“One martini is all right. Two is too many, and three is not enough.” — James Thurber
What a great month is June for serious drinkers. Just last week we celebrated National Bourbon Day, and now we come upon a day dedicated to a white spirit concoction — a creation journalist H. L. Mencken called "the only American invention as perfect as the sonnet.”
The martini has been in the cocktail lexicon since the late 1800s, though the exact origin is still debated. The precursor may have been a drink called the Martinez, served at the Occidental Hotel in San Francisco in the 1860s, which was a wine glass full of dry vermouth and a shot of gin. In the 1888 Bartenders Manual, a recipe was published that called for “half a wine glass of Old Tom Gin, half a wine glass of vermouth.” And then there was the Italian vermouth maker — whose product is currently sold here as Martini & Rossi — who in 1863 began marketing their product under the brand name Martini.
During Prohibition, gin was relatively easy to produce (in a bathtub, quite often) and so was fortified wine, so the martini flourished as a speakeasy specialty. By the 1940s, the proportion of vermouth had shrunk to a ratio of around four to one — probably as a result of cleaner, better tasting gin produced legally after Repeal.
Whatever the proportions, the spirits were poured over ice and stirred together, then strained into a glass, the shape of which has inherited the martini name. Then came perhaps the drink’s most famous proponent, James Bond, whose author had him throw tradition to the wind (and created a new one) by ordering a martini “shaken, not stirred.”
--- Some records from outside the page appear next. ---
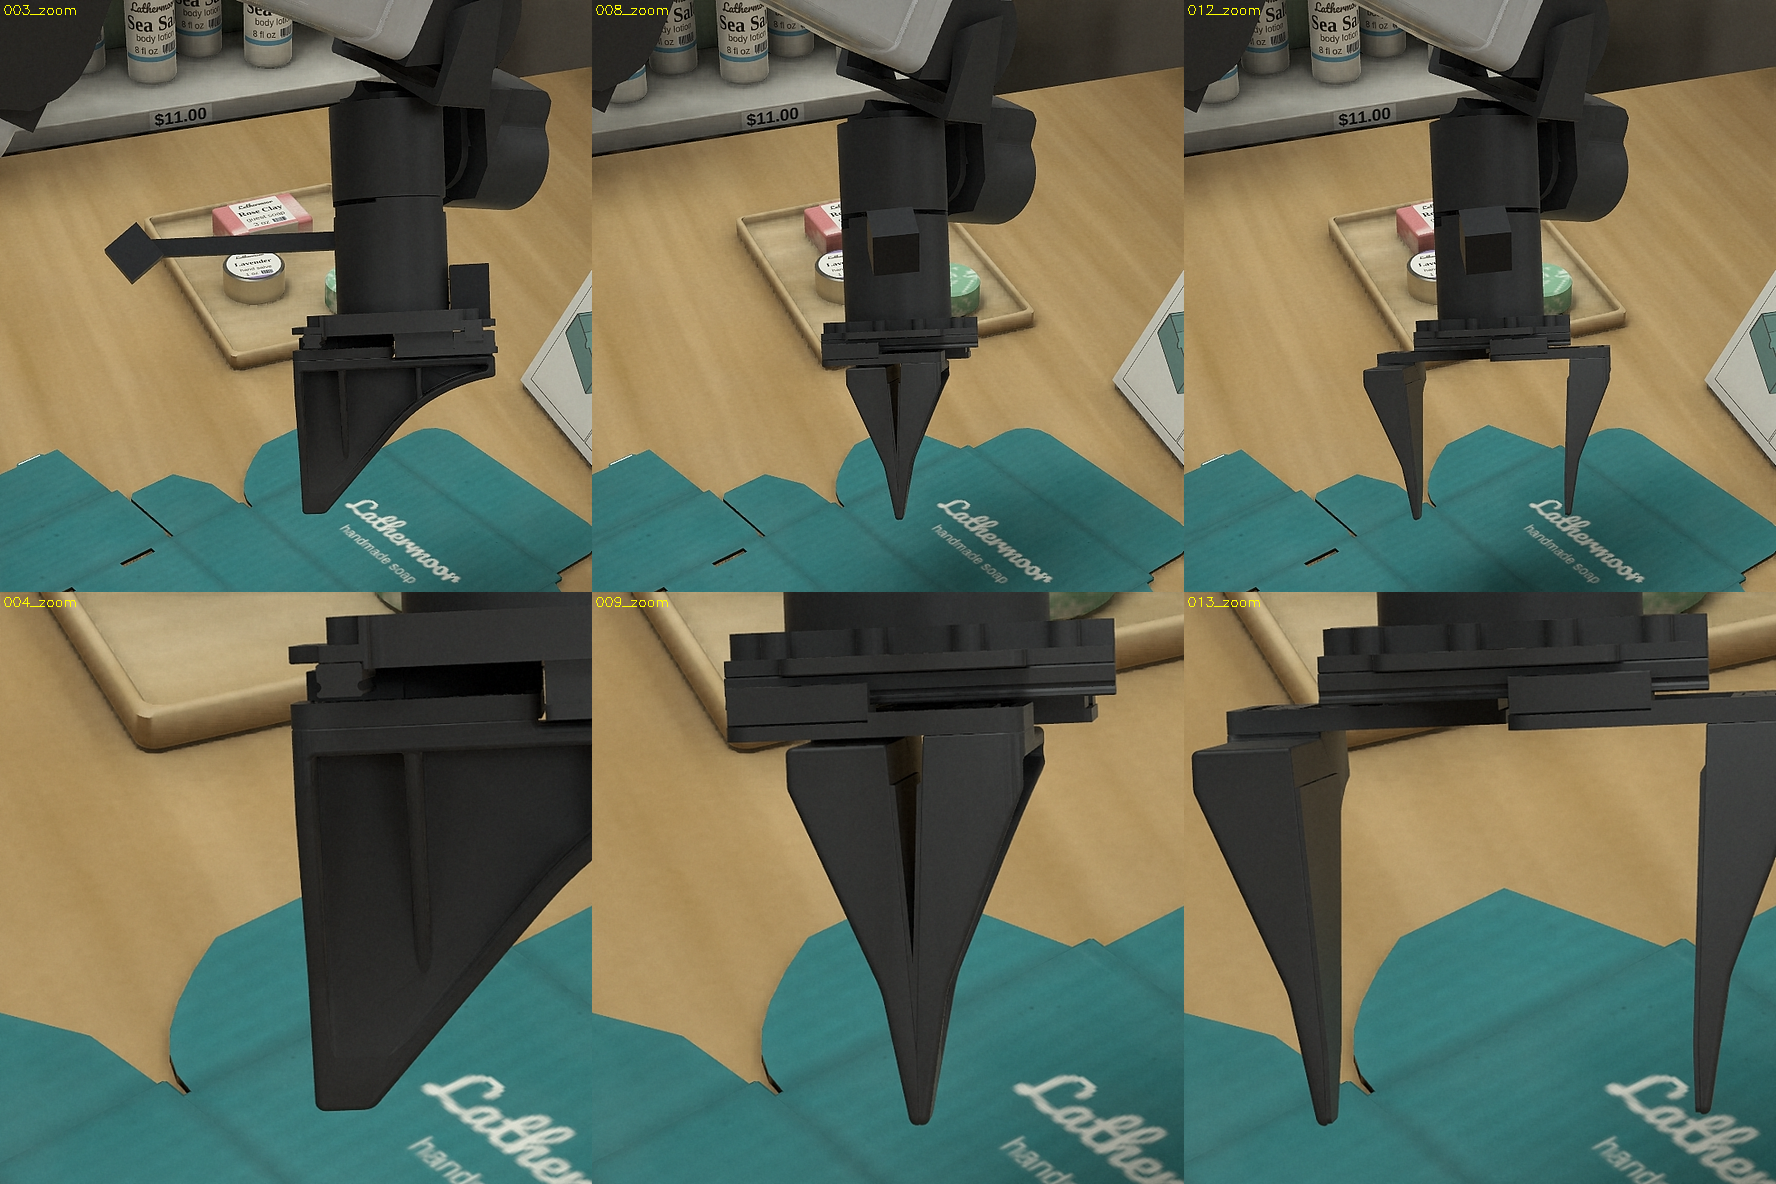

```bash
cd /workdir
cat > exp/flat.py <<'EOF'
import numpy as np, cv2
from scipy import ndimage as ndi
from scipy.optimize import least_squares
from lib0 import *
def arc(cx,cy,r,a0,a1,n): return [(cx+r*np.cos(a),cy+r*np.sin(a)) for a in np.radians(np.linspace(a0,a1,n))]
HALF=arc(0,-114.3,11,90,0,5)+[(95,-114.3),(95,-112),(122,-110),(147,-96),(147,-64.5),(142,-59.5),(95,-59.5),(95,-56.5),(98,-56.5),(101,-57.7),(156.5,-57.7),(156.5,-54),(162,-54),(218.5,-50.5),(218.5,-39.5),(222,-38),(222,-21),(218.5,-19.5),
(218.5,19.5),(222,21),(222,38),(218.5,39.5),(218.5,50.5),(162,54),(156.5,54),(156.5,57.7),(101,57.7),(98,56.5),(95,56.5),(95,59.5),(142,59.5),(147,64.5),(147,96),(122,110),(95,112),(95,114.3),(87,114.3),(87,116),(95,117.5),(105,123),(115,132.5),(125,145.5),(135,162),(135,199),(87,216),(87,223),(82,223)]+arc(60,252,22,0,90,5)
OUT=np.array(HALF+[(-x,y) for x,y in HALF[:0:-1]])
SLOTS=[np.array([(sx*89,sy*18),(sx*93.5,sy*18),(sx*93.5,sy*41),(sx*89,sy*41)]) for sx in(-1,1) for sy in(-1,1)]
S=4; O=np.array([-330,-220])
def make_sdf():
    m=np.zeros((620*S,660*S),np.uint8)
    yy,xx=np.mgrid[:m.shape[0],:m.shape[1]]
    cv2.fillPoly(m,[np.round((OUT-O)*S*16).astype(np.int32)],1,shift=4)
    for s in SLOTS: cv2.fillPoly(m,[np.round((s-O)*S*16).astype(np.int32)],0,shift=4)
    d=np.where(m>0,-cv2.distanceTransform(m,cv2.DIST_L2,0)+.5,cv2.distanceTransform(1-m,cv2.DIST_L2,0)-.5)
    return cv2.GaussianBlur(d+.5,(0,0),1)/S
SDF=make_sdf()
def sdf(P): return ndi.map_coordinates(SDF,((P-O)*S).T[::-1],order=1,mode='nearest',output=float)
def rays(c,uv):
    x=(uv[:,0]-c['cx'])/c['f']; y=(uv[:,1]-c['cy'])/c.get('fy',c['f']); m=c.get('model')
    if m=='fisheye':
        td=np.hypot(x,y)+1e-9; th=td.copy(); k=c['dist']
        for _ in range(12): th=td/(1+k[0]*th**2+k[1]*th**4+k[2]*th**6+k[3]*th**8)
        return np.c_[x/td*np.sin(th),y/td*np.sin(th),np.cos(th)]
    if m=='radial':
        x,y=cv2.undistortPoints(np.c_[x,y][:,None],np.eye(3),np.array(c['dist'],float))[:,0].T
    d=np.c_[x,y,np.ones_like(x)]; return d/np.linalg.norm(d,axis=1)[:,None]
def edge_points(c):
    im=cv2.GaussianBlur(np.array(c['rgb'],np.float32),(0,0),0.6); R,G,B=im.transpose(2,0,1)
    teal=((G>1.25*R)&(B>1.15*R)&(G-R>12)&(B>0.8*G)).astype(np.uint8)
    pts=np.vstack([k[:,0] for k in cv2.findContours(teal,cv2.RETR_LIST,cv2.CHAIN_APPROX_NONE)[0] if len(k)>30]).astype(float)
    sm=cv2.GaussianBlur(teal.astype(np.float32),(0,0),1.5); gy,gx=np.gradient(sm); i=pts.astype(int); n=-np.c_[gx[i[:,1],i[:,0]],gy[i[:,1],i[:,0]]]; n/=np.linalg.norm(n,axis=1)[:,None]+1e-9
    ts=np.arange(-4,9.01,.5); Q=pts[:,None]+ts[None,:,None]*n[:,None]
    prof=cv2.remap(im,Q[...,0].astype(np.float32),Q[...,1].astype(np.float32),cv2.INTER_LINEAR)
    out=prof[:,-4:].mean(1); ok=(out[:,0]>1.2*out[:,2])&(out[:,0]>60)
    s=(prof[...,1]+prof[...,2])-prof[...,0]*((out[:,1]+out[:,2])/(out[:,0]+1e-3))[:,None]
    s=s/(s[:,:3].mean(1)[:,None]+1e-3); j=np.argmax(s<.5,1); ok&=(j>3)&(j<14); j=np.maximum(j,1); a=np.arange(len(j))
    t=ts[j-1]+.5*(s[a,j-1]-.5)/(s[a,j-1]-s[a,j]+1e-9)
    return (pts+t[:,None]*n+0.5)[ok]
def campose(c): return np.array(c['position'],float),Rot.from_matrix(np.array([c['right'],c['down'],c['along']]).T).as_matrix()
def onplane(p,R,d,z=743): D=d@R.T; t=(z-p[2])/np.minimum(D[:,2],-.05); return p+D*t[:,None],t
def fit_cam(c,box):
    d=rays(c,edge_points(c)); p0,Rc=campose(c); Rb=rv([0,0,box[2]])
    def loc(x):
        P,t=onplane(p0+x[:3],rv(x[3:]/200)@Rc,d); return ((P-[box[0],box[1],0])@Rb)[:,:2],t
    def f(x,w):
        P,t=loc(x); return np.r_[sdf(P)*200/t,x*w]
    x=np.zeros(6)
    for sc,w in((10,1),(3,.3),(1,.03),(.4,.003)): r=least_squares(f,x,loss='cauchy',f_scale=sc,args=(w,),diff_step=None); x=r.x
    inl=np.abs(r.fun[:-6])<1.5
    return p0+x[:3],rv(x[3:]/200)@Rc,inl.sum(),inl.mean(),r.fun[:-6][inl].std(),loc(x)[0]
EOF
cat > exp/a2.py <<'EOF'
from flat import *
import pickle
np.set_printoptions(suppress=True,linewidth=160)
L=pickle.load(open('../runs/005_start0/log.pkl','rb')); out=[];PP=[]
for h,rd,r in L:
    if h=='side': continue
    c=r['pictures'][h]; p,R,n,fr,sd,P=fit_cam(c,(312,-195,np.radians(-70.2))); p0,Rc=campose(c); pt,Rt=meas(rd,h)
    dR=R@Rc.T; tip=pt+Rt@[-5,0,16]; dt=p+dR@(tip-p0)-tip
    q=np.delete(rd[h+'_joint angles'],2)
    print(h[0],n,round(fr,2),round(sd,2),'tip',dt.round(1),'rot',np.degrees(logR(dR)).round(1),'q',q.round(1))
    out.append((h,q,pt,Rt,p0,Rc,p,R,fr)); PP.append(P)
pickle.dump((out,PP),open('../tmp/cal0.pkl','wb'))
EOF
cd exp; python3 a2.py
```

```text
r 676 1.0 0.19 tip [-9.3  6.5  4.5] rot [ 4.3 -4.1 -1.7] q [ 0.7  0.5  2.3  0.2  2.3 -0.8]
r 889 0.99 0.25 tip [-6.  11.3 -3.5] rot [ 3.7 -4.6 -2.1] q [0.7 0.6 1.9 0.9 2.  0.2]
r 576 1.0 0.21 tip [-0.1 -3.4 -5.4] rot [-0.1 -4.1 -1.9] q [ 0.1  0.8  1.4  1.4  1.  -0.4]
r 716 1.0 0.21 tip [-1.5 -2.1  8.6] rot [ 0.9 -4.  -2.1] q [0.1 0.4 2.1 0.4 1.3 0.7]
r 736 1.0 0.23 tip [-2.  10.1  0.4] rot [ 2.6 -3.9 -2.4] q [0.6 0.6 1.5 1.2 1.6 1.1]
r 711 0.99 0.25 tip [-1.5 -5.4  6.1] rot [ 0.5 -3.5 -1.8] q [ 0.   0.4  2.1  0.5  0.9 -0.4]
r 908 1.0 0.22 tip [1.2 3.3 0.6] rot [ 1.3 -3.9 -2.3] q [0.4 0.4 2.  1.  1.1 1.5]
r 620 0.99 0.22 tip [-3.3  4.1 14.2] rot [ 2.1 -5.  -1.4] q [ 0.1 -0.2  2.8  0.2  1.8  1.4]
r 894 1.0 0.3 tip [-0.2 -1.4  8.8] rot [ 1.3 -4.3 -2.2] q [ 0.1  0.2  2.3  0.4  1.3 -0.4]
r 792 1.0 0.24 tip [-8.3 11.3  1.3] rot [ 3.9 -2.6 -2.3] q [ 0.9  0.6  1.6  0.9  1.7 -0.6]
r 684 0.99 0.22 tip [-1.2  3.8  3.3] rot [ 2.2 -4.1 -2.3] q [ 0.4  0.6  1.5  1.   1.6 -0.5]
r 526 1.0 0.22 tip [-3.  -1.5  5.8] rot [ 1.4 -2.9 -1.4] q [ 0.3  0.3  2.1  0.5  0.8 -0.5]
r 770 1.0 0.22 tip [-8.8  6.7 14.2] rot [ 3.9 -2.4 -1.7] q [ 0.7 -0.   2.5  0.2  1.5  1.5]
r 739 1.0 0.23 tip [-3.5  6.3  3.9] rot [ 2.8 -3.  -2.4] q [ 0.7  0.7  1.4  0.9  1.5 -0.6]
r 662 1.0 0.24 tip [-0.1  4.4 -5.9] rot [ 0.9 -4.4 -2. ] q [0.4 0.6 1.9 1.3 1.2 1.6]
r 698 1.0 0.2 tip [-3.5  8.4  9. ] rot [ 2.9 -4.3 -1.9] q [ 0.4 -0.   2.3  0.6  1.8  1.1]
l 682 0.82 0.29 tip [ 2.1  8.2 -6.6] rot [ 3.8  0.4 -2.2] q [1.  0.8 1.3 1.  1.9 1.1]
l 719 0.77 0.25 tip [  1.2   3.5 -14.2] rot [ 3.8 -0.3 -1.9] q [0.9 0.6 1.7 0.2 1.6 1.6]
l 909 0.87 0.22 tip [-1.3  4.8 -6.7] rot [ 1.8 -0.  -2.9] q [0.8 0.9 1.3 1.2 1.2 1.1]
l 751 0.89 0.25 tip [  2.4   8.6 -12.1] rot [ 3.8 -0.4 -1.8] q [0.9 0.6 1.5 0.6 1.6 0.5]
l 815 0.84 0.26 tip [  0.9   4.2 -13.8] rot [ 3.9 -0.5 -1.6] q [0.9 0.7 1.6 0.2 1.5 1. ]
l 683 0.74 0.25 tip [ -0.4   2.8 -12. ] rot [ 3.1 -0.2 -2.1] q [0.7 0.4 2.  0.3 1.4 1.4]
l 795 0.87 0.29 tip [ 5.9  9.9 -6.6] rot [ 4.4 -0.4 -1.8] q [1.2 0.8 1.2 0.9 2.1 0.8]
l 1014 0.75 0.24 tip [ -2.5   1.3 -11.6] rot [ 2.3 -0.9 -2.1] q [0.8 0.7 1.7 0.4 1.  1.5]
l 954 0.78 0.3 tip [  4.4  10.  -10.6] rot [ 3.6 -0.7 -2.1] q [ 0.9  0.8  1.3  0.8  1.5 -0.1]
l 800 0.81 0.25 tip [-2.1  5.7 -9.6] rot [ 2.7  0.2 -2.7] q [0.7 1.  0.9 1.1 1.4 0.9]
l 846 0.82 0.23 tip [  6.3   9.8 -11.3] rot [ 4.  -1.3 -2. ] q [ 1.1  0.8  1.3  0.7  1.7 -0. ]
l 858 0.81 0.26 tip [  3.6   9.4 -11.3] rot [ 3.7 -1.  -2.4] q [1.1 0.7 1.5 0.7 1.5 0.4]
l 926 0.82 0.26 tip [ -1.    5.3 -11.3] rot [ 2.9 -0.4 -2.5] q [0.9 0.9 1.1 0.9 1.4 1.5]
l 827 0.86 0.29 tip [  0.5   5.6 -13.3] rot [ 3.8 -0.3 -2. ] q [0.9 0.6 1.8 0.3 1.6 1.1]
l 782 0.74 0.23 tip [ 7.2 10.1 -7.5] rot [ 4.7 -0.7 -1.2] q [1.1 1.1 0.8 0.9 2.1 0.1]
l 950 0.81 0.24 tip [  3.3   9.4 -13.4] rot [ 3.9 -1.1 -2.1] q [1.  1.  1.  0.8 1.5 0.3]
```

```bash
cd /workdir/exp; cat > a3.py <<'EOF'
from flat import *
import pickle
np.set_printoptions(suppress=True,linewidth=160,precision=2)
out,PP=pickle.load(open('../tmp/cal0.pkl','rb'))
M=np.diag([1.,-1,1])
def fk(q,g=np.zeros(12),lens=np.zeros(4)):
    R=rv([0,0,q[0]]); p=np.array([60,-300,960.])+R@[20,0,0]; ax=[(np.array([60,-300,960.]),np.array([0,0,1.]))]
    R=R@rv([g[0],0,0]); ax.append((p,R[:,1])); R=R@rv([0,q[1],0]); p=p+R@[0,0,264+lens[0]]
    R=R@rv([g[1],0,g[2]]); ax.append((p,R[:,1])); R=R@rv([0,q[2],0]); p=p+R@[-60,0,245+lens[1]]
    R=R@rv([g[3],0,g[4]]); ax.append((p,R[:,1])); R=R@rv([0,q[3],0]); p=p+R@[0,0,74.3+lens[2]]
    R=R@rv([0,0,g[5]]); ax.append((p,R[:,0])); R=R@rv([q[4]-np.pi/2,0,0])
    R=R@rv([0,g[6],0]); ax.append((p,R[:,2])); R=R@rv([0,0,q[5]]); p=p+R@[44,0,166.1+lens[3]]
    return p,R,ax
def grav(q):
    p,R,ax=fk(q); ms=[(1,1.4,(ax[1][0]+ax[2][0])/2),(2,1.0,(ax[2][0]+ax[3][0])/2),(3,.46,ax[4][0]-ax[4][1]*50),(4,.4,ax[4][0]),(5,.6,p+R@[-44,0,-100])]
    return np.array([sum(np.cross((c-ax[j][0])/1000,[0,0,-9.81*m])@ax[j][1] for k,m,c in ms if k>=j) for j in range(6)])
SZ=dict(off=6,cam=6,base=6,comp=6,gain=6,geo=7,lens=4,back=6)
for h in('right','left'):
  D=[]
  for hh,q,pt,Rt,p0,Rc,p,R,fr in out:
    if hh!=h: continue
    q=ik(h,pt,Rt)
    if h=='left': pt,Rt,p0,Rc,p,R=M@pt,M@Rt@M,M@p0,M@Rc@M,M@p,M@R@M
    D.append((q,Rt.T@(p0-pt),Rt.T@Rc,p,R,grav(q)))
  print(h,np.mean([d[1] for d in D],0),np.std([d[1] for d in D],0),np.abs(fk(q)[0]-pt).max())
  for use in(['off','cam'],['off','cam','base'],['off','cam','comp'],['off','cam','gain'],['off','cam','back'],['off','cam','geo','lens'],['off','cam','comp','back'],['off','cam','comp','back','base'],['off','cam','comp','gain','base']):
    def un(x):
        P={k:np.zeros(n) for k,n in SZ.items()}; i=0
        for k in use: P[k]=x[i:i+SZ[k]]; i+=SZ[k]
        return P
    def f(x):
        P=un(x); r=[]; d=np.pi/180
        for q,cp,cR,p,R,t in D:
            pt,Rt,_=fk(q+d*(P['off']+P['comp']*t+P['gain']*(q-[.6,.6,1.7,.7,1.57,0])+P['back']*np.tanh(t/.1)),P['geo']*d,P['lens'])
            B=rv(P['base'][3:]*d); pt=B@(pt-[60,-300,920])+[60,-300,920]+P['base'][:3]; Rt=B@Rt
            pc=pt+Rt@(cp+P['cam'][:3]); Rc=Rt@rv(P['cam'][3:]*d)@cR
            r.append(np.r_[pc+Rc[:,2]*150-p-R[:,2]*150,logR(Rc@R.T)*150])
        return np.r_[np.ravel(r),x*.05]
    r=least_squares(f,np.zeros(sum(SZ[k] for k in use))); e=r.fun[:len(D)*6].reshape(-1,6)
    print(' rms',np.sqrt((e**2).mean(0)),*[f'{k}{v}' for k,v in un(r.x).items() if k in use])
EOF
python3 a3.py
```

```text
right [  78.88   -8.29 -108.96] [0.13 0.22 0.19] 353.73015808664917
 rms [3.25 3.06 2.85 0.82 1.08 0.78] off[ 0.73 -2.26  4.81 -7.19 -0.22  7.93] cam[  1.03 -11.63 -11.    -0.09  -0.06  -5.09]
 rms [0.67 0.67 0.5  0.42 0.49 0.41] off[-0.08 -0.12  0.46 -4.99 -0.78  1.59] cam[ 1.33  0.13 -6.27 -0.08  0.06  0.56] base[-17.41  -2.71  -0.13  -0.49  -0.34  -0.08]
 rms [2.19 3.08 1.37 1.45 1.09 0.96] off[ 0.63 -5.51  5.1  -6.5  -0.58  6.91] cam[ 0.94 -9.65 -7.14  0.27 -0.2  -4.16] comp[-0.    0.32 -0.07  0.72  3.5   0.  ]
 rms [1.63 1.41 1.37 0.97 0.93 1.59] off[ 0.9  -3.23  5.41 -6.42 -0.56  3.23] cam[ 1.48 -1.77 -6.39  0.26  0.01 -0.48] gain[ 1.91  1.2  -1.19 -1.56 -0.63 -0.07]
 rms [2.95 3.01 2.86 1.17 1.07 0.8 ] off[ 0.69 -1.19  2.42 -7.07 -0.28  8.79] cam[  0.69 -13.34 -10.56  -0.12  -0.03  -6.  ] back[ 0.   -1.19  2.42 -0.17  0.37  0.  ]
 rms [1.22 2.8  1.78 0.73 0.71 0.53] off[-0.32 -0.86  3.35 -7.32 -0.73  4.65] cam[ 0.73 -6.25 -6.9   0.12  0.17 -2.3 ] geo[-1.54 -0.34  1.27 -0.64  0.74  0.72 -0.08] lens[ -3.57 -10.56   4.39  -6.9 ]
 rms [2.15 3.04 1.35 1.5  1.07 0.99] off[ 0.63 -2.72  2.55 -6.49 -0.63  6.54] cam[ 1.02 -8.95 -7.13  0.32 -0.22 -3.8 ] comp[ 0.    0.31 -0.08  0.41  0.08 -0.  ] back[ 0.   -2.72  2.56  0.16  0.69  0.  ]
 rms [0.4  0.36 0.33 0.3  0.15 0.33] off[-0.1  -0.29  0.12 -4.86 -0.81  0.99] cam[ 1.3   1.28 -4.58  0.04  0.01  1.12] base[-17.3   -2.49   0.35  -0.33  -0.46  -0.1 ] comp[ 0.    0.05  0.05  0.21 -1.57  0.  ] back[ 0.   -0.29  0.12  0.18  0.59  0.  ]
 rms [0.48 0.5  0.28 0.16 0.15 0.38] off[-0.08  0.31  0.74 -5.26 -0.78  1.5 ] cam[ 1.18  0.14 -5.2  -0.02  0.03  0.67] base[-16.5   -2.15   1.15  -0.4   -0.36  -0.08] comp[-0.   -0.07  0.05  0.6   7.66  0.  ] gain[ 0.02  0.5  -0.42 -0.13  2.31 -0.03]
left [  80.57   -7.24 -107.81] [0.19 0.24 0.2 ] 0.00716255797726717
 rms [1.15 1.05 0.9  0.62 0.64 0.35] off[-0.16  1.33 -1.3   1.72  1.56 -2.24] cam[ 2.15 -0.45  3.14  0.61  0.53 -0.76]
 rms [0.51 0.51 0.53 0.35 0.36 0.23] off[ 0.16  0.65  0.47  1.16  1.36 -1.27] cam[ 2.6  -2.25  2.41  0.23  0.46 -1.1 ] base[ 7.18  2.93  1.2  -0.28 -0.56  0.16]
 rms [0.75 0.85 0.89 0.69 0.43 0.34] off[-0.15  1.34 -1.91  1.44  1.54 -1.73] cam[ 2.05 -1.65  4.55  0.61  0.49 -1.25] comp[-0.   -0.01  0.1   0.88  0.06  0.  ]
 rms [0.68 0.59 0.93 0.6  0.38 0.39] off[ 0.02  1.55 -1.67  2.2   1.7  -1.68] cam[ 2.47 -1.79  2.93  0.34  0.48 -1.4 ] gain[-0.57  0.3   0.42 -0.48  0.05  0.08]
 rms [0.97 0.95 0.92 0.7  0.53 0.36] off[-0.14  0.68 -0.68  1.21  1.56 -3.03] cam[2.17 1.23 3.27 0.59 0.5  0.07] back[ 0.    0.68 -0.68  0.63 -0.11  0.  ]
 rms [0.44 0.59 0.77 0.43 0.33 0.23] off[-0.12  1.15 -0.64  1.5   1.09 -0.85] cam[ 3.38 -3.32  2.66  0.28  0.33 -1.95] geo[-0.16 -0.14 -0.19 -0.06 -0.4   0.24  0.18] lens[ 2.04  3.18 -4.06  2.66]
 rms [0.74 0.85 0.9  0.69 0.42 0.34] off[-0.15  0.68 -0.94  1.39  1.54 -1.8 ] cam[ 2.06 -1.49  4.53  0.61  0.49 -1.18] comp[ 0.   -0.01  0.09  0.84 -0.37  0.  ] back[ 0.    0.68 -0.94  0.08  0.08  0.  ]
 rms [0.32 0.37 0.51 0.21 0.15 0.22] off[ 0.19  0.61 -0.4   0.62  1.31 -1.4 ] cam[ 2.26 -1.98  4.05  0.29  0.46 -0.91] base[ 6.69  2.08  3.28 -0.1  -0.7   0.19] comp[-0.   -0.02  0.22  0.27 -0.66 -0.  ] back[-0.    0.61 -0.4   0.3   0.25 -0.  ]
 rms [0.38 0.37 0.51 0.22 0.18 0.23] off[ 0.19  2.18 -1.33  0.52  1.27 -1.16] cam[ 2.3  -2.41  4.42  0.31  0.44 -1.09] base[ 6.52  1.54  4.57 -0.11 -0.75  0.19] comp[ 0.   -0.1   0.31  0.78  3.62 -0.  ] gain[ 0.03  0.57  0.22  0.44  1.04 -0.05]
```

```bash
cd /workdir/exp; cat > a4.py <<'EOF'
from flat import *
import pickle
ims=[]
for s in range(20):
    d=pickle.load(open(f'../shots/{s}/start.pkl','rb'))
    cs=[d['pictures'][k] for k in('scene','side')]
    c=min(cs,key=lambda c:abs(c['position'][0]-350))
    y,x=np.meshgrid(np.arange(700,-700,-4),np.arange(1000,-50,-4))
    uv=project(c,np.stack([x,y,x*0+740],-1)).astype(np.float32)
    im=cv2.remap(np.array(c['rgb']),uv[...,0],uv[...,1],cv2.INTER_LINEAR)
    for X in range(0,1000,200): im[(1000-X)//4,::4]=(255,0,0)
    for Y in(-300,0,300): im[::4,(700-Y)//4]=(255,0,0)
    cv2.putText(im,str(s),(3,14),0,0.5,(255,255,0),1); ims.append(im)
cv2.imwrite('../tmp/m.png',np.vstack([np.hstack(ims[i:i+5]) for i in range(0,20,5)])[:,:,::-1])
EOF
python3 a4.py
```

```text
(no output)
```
Also thanks in part to Bond, the martini became drier and drier — a term that in this case refers to the amount of fortified wine added to the mix. (Somewhat confusingly, the “drier” the martini, the less dry vermouth added.) By the 1950s and ‘60s — the Mad Men heyday of the three-martini lunch — vermouths on the U.S. market has suffered in quality, and many people would drink chilled gin nearly straight.
The martini fell out of favor until a resurgence in the 1990s, which brought back cocktails served in the martini glass, if not actual martinis themselves. Bars began serving variations on the drink, many made with vodka — the most popular U.S. spirit at the time — in combinations with sweet or fruity additives. The “choco-tini,” “apple-tini” and other similar creations filled menus of clubs and bars.
While some may enjoy those drinks, it’s the traditional gin-and-vermouth (and olive) combination that best suits today’s classic cocktail renaissance. Where did the olives come in? Again, no one knows, but the addition of the salty garnish does add extra flavor, and was likely developed back when liquor was much less refined and its flavor had to be covered up. If you love that olive taste, ask for a “dirty martini,” made with an extra splash of olive brine. Order a skewer of cocktail onions with your gin-and-vermouth instead and you have a Gibson. A twist of lemon is also a common garnish, especially if you substitute vodka for gin — a “vodka martini.”
Shaken or stirred? Some think that shaking “bruises” the spirits, breaking down the flavors of the vermouth too much, and insist that stirring is the way to go. However, some relish the cloudy result of vigorous shaking, where bits of ice actually become suspended in the drink, making a bracing, refreshing sip.
What's your favorite way to make the iconic drink?